A Diffusion Approximation for Temporal-Difference Learning with Linear Features under Markovian Noise
Abstract
Temporal difference (TD) learning with linear function approximation is a core method for policy evaluation. Its classical continuous-time description is an ordinary differential equation (ODE), which captures the asymptotic mean dynamics but neglects stochastic fluctuations determining the error floor. We introduce a stochastic differential equation (SDE) approximation for linear TD(0) under Markovian noise.

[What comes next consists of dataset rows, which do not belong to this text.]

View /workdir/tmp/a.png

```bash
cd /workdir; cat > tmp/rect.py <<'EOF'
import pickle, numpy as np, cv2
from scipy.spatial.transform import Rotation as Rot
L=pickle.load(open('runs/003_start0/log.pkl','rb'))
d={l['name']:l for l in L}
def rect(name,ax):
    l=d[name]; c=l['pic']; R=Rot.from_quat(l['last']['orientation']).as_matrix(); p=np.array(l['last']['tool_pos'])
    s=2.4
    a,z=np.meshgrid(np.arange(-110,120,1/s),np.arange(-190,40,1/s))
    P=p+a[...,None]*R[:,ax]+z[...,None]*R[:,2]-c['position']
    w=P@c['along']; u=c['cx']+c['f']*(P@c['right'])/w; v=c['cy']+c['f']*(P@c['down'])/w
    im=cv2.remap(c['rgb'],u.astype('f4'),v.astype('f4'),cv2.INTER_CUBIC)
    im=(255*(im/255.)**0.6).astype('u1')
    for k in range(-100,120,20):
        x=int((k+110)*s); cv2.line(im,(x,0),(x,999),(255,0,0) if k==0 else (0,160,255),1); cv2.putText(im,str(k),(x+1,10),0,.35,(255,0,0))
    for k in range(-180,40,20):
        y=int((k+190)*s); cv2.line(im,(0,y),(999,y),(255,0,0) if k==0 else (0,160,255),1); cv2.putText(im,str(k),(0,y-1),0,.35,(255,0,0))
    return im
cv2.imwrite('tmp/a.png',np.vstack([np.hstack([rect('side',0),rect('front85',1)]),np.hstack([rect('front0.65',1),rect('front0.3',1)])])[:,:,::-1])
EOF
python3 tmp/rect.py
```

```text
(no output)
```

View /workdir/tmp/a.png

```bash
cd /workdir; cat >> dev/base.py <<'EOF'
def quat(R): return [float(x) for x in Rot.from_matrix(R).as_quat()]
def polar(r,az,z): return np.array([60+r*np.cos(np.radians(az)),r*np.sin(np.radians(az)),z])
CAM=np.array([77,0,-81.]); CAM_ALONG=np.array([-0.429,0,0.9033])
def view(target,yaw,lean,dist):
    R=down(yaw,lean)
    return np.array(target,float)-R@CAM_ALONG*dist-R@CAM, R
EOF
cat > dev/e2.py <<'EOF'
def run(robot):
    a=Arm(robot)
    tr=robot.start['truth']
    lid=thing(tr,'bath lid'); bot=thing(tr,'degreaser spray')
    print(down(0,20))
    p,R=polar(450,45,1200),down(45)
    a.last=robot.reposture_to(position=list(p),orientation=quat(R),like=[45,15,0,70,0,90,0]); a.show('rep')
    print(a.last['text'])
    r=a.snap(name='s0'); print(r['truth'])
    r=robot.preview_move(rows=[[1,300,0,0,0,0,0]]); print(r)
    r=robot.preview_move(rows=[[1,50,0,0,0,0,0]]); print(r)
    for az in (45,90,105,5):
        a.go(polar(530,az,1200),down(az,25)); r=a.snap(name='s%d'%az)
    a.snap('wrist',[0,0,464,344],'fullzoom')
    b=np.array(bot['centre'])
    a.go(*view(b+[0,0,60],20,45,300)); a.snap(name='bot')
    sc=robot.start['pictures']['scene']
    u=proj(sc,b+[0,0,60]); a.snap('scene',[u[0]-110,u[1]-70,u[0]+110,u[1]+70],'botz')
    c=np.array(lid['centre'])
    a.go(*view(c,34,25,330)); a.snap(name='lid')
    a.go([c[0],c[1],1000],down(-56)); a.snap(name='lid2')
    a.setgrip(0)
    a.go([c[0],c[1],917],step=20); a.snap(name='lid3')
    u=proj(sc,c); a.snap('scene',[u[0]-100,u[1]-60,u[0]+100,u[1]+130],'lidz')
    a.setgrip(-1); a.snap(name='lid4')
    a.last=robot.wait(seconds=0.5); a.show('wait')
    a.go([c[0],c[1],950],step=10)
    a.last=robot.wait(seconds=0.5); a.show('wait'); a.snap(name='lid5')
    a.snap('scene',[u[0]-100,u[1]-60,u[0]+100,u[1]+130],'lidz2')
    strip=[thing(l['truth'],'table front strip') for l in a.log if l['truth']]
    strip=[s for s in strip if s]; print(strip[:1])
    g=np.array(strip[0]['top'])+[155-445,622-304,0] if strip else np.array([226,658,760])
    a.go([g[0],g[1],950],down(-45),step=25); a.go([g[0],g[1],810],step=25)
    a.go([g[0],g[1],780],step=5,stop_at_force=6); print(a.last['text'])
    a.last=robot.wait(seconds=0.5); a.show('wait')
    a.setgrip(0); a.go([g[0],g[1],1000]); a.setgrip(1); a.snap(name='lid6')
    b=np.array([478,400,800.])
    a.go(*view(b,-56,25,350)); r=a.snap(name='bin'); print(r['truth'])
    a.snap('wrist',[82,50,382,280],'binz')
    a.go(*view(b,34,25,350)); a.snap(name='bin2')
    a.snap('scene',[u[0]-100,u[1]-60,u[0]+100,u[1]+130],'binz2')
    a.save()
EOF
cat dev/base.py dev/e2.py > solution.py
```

The resulting model distinguishes the contraction dynamics governed by the projected Be...
Description / Details
Temporal difference (TD) learning with linear function approximation is a core method for policy evaluation. Its classical continuous-time description is an ordinary differential equation (ODE), which captures the asymptotic mean dynamics but neglects stochastic fluctuations determining the error floor. We introduce a stochastic differential equation (SDE) approximation for linear TD(0) under Markovian noise. The resulting model distinguishes the contraction dynamics governed by the projected Bellman operator from the influence of Markovian sampling. As a consequence, the model explains the constant-stepsize error floor through the interaction between Markovian long-run covariance and the contraction geometry of the projected Bellman operator.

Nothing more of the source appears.